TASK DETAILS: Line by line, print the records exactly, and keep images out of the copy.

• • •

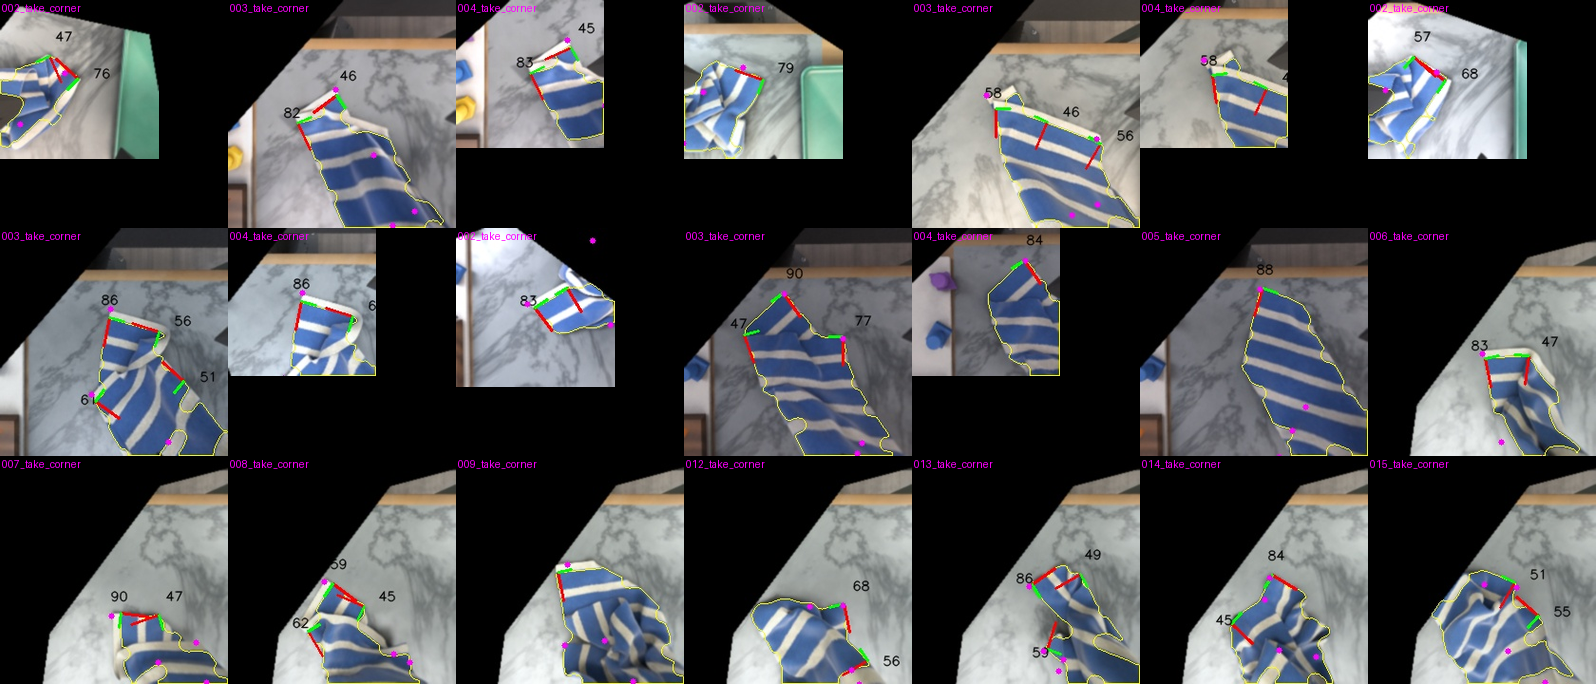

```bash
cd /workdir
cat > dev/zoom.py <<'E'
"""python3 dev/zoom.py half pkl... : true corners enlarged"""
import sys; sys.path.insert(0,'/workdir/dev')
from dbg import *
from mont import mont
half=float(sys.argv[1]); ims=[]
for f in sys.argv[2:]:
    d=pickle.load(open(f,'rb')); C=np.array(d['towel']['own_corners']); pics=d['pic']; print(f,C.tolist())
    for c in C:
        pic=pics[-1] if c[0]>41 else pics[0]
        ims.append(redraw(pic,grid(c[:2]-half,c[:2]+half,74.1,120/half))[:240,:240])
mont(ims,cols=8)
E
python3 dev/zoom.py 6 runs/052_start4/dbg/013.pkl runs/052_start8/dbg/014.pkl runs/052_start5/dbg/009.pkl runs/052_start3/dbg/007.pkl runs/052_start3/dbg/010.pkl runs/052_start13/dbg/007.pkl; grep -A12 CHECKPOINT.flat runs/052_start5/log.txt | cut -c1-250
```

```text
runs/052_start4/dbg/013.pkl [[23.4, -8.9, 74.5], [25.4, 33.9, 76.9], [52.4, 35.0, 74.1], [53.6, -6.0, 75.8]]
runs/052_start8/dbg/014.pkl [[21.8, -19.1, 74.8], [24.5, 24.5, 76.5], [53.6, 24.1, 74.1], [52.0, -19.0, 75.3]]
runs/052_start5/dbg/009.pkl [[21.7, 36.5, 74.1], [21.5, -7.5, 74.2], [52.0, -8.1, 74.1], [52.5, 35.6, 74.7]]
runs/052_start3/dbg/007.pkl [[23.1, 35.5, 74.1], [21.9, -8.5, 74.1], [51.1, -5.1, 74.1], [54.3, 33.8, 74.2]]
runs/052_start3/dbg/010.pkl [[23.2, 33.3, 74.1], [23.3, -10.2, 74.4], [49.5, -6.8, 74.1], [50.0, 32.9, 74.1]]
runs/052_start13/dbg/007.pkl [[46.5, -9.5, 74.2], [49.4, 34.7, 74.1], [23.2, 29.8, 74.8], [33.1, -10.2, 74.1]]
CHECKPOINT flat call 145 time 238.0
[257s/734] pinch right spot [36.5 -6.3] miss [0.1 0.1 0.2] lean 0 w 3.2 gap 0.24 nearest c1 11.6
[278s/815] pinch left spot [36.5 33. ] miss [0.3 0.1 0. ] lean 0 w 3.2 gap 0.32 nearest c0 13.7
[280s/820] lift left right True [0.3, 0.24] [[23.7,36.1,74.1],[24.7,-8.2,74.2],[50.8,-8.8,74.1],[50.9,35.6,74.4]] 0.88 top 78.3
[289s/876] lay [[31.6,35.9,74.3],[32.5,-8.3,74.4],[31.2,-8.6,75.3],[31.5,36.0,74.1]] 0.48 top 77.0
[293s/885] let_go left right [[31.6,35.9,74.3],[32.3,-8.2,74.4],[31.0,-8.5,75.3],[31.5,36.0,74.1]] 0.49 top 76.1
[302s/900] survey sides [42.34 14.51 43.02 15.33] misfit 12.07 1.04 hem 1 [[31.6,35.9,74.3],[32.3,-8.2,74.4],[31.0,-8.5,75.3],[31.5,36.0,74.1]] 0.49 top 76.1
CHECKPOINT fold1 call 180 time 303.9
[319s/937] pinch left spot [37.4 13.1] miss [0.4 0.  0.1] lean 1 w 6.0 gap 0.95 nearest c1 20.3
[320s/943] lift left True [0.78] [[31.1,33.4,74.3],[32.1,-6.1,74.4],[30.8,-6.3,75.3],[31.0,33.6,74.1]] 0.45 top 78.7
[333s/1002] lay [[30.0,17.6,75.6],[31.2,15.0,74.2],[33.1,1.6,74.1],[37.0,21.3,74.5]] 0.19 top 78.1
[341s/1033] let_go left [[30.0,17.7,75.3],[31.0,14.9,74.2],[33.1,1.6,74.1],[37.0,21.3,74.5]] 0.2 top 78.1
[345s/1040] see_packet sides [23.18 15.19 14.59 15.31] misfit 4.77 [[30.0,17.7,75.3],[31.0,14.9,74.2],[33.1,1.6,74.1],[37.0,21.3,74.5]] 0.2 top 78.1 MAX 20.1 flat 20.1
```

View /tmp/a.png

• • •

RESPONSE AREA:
```bash
cd /workdir
cat > dev/zoom.py <<'E'
"""python3 dev/zoom.py half pkl... : true corners enlarged"""
import sys; sys.path.insert(0,'/workdir/dev')
from dbg import *
from mont import mont
half=float(sys.argv[1]); ims=[]
for f in sys.argv[2:]:
    d=pickle.load(open(f,'rb')); C=np.array(d['towel']['own_corners']); pics=d['pic']; print(f,C.tolist())
    for c in C:
        pic=pics[-1] if c[0]>41 else pics[0]
        ims.append(redraw(pic,grid(c[:2]-half,c[:2]+half,74.1,120/half))[:240,:240])
mont(ims,cols=8)
E
python3 dev/zoom.py 6 runs/052_start4/dbg/013.pkl runs/052_start8/dbg/014.pkl runs/052_start5/dbg/009.pkl runs/052_start3/dbg/007.pkl runs/052_start3/dbg/010.pkl runs/052_start13/dbg/007.pkl; grep -A12 CHECKPOINT.flat runs/052_start5/log.txt | cut -c1-250
```

```text
runs/052_start4/dbg/013.pkl [[23.4, -8.9, 74.5], [25.4, 33.9, 76.9], [52.4, 35.0, 74.1], [53.6, -6.0, 75.8]]
runs/052_start8/dbg/014.pkl [[21.8, -19.1, 74.8], [24.5, 24.5, 76.5], [53.6, 24.1, 74.1], [52.0, -19.0, 75.3]]
runs/052_start5/dbg/009.pkl [[21.7, 36.5, 74.1], [21.5, -7.5, 74.2], [52.0, -8.1, 74.1], [52.5, 35.6, 74.7]]
runs/052_start3/dbg/007.pkl [[23.1, 35.5, 74.1], [21.9, -8.5, 74.1], [51.1, -5.1, 74.1], [54.3, 33.8, 74.2]]
runs/052_start3/dbg/010.pkl [[23.2, 33.3, 74.1], [23.3, -10.2, 74.4], [49.5, -6.8, 74.1], [50.0, 32.9, 74.1]]
runs/052_start13/dbg/007.pkl [[46.5, -9.5, 74.2], [49.4, 34.7, 74.1], [23.2, 29.8, 74.8], [33.1, -10.2, 74.1]]
CHECKPOINT flat call 145 time 238.0
[257s/734] pinch right spot [36.5 -6.3] miss [0.1 0.1 0.2] lean 0 w 3.2 gap 0.24 nearest c1 11.6
[278s/815] pinch left spot [36.5 33. ] miss [0.3 0.1 0. ] lean 0 w 3.2 gap 0.32 nearest c0 13.7
[280s/820] lift left right True [0.3, 0.24] [[23.7,36.1,74.1],[24.7,-8.2,74.2],[50.8,-8.8,74.1],[50.9,35.6,74.4]] 0.88 top 78.3
[289s/876] lay [[31.6,35.9,74.3],[32.5,-8.3,74.4],[31.2,-8.6,75.3],[31.5,36.0,74.1]] 0.48 top 77.0
[293s/885] let_go left right [[31.6,35.9,74.3],[32.3,-8.2,74.4],[31.0,-8.5,75.3],[31.5,36.0,74.1]] 0.49 top 76.1
[302s/900] survey sides [42.34 14.51 43.02 15.33] misfit 12.07 1.04 hem 1 [[31.6,35.9,74.3],[32.3,-8.2,74.4],[31.0,-8.5,75.3],[31.5,36.0,74.1]] 0.49 top 76.1
CHECKPOINT fold1 call 180 time 303.9
[319s/937] pinch left spot [37.4 13.1] miss [0.4 0.  0.1] lean 1 w 6.0 gap 0.95 nearest c1 20.3
[320s/943] lift left True [0.78] [[31.1,33.4,74.3],[32.1,-6.1,74.4],[30.8,-6.3,75.3],[31.0,33.6,74.1]] 0.45 top 78.7
[333s/1002] lay [[30.0,17.6,75.6],[31.2,15.0,74.2],[33.1,1.6,74.1],[37.0,21.3,74.5]] 0.19 top 78.1
[341s/1033] let_go left [[30.0,17.7,75.3],[31.0,14.9,74.2],[33.1,1.6,74.1],[37.0,21.3,74.5]] 0.2 top 78.1
[345s/1040] see_packet sides [23.18 15.19 14.59 15.31] misfit 4.77 [[30.0,17.7,75.3],[31.0,14.9,74.2],[33.1,1.6,74.1],[37.0,21.3,74.5]] 0.2 top 78.1 MAX 20.1 flat 20.1
```

View /tmp/a.png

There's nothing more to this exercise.